「本当に欲しいものを吟味して買う傾向が強く見られた」「セール商材よりもプロパー商材を購入する率が高かった」「良いものがあれば正価品を買うという状況に変化」。7月に全館セールを実施したファッションビル・駅ビルから届いたコメントだ。
セールの集客力低下はこれまでも言われてきたが、今年はより顕著だったようだ。セールが来館するきっかけではあっても、値下げ品に焦点を当てて来館しているわけではないのだ。「欲しい物が安くなっていればラッキー」ぐらいの感じだろうか。セール、正価を問わず、ワンピースやサンダル、日傘や帽子などの「欲しい物」や「必要な物」は好調だった。
作り手・売り手が生産・在庫抑制や正価販売強化の方向にあることも正価品購入の比重を高めた一因かもしれない。一方、消費者側から見れば、行動制限のない久しぶりの夏に、少し財布のひもを緩めて非日常的な消費に動いた結果とも考えられる。

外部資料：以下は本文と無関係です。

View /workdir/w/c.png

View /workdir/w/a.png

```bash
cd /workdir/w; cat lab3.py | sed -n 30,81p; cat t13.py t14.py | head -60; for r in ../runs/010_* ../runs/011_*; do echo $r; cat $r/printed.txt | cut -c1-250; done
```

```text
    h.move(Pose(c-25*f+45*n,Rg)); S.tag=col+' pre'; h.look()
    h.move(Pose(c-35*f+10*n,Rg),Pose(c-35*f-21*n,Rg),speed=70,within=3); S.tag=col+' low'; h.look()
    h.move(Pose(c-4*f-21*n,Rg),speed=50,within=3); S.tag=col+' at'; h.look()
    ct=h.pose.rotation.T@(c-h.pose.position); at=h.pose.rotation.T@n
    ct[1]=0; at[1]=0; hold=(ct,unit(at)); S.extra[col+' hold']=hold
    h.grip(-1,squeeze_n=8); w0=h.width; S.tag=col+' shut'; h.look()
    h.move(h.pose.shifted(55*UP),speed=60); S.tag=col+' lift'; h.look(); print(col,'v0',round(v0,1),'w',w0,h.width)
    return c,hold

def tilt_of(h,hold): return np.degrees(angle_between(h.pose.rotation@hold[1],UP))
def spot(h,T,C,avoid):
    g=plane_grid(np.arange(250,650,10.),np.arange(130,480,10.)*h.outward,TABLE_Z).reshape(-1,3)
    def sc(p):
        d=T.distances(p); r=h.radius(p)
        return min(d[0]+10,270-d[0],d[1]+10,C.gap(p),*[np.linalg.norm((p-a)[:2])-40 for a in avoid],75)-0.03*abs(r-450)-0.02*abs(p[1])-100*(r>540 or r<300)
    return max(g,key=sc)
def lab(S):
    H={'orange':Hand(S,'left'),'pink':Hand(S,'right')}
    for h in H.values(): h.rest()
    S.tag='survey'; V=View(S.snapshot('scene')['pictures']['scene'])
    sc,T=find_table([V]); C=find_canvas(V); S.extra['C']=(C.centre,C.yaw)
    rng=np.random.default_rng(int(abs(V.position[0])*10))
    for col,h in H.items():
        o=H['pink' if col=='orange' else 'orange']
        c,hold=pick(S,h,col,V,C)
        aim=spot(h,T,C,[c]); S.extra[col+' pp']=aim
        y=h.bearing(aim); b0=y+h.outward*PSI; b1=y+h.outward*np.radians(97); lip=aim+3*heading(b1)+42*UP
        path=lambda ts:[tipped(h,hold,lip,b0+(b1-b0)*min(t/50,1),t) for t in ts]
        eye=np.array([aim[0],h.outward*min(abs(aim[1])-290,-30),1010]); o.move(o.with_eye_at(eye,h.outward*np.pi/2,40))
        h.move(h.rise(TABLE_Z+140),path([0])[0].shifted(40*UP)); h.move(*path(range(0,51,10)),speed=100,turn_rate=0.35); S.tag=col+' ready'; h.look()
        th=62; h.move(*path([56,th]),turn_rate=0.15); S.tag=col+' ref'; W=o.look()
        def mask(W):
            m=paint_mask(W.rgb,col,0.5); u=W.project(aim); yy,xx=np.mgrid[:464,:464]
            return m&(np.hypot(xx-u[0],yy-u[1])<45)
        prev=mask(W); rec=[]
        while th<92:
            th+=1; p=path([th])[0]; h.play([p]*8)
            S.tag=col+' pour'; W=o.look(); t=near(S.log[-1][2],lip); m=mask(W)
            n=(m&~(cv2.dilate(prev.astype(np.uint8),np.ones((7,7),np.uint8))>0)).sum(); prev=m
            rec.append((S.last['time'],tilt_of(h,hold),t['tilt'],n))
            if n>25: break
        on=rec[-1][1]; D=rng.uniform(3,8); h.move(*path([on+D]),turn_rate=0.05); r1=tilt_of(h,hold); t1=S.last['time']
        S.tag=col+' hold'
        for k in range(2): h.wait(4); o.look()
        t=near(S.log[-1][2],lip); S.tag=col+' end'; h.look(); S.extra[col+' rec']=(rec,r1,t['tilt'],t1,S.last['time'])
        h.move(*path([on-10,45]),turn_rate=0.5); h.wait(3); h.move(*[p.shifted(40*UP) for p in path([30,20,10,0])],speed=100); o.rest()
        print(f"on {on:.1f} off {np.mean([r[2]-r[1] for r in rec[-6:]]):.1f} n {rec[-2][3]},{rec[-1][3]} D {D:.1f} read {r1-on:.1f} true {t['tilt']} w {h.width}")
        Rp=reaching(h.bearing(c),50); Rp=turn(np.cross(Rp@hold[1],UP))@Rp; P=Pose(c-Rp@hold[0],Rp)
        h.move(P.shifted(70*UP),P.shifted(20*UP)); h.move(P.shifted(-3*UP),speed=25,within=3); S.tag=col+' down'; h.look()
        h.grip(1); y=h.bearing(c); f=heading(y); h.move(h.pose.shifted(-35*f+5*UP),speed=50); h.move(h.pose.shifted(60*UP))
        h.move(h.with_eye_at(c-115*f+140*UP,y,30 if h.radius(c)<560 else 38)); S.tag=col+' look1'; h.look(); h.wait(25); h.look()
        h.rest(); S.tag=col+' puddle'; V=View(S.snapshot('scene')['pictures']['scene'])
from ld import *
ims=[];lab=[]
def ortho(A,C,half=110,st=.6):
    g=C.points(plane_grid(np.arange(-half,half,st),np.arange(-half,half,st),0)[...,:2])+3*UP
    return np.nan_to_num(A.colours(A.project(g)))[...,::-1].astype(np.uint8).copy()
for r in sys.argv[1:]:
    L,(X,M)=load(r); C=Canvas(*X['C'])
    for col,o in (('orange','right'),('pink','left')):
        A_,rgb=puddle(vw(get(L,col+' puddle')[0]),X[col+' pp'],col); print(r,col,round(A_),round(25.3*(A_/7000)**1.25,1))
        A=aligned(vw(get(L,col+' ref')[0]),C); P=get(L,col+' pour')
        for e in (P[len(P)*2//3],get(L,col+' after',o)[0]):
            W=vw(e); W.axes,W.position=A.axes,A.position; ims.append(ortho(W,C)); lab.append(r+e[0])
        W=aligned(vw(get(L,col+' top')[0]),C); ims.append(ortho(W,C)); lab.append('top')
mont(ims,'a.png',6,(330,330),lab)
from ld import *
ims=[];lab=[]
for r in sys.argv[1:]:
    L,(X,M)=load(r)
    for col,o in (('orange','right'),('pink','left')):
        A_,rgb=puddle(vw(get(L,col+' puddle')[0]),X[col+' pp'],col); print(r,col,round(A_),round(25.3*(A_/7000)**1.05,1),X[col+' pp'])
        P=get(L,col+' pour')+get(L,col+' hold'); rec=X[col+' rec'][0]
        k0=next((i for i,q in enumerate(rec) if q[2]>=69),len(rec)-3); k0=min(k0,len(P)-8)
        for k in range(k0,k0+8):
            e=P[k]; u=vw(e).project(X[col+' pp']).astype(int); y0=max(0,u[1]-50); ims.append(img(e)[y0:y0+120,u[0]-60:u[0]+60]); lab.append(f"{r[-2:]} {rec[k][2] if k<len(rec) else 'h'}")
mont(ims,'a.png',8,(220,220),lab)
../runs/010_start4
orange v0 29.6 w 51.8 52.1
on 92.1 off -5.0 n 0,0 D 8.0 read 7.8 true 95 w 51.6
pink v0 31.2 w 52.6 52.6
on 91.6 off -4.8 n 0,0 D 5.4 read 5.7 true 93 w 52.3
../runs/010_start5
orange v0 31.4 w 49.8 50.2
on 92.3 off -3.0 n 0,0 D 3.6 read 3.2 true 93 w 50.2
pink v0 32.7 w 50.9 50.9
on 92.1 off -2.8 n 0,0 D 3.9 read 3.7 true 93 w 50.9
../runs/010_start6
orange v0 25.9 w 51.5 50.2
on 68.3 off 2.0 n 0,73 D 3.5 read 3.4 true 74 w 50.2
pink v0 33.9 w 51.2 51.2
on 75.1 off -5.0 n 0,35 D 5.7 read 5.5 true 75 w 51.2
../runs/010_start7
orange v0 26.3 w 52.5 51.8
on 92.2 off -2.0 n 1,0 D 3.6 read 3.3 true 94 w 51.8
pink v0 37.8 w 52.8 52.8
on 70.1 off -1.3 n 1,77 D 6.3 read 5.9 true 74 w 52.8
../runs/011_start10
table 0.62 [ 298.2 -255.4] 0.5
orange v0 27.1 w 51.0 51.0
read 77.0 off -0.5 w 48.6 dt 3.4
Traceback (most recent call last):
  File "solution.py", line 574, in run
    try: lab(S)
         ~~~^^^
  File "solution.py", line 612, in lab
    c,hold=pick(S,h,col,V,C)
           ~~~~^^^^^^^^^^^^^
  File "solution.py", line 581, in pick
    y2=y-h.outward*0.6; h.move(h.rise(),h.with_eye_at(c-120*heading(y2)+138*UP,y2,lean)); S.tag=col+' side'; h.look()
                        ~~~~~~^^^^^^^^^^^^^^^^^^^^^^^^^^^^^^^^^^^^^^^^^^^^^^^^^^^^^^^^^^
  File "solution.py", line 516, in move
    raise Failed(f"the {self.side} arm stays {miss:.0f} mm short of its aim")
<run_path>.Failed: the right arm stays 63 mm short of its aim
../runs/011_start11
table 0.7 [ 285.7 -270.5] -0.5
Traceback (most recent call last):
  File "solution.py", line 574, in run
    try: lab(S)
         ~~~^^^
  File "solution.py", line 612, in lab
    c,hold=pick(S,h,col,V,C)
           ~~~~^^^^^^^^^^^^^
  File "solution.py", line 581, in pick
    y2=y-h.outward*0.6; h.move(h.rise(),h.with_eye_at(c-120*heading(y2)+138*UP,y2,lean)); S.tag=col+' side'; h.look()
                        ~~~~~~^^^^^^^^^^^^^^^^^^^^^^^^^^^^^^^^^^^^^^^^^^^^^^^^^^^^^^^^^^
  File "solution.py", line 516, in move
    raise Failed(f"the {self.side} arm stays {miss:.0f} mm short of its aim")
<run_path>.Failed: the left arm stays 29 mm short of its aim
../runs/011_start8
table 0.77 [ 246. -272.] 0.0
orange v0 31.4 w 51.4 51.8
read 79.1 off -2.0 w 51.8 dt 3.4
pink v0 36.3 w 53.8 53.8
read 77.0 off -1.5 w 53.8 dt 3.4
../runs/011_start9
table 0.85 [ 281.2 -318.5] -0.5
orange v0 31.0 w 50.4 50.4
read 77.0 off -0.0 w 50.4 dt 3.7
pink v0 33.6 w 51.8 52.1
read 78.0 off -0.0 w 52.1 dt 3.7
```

もっとも、限られた可処分所得を思うと、購入点数や頻度などどこかにしわ寄せがいく。「吟味して買う傾向」は続くだろう。「長い視点、深い視点で、服という暮らしの道具を使い、お客様と長くお付き合いしていきたい」。本紙7月28日付のECサイト運営のクラシコムの言葉だが、こんな物作りの考え方が求められている気がする。